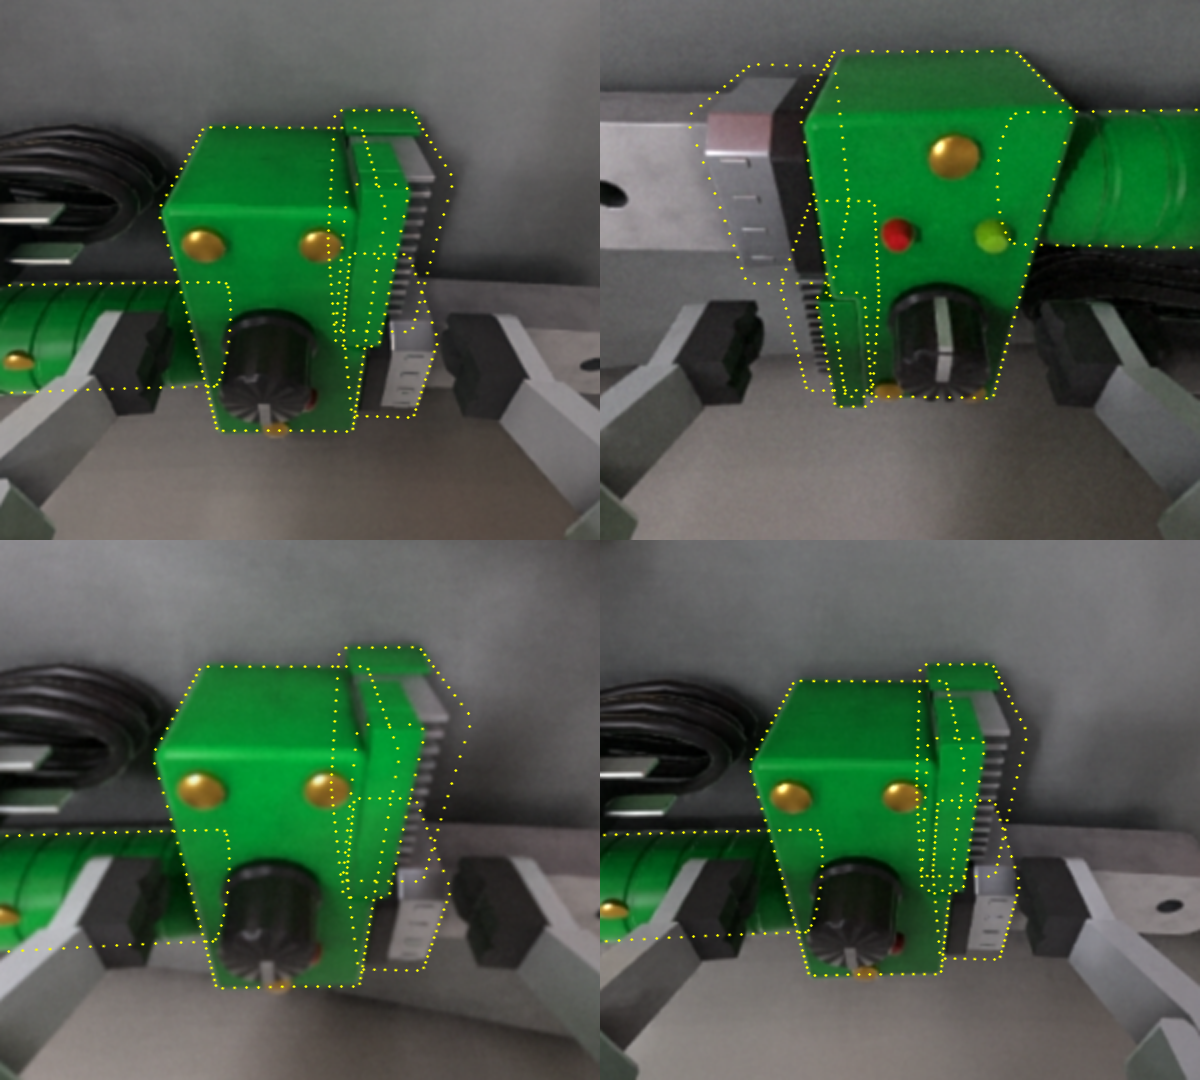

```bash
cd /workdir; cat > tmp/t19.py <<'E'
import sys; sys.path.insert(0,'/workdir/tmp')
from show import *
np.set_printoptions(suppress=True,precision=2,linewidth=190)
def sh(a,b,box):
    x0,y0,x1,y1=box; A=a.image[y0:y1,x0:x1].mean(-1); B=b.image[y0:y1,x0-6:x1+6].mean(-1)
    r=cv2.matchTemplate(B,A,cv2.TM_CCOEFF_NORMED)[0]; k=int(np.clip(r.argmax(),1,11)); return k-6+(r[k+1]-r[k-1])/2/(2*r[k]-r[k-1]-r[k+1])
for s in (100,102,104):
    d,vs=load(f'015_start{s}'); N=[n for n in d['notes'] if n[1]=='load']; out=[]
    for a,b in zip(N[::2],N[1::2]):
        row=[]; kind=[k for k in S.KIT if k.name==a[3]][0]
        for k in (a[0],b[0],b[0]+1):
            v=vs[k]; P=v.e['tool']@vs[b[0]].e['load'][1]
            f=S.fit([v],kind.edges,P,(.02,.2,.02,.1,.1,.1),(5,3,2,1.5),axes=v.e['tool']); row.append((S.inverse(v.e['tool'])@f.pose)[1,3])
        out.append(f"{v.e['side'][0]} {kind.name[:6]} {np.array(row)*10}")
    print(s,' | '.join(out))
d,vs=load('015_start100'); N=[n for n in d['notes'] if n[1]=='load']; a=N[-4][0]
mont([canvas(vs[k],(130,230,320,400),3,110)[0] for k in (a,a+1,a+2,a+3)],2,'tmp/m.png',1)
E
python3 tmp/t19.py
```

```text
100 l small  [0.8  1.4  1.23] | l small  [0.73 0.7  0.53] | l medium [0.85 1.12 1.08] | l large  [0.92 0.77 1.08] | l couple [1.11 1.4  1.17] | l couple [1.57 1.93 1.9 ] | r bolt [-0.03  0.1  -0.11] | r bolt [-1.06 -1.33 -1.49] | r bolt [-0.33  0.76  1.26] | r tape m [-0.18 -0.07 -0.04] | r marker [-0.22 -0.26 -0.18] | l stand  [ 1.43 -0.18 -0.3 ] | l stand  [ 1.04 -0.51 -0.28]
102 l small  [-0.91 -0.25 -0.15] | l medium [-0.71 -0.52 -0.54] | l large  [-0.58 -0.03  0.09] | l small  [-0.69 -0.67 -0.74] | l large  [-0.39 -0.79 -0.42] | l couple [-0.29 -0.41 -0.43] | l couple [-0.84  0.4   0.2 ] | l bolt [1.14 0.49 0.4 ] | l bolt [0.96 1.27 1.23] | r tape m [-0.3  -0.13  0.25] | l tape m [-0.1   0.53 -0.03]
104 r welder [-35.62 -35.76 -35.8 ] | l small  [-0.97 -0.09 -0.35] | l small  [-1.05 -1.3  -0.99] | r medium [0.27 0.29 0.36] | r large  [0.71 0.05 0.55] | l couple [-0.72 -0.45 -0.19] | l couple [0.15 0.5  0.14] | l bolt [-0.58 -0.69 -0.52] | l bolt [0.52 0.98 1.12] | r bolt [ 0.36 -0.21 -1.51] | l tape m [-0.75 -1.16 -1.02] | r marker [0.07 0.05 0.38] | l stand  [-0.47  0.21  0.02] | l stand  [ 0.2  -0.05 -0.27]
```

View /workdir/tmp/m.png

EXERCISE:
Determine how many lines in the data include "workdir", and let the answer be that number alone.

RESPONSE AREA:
3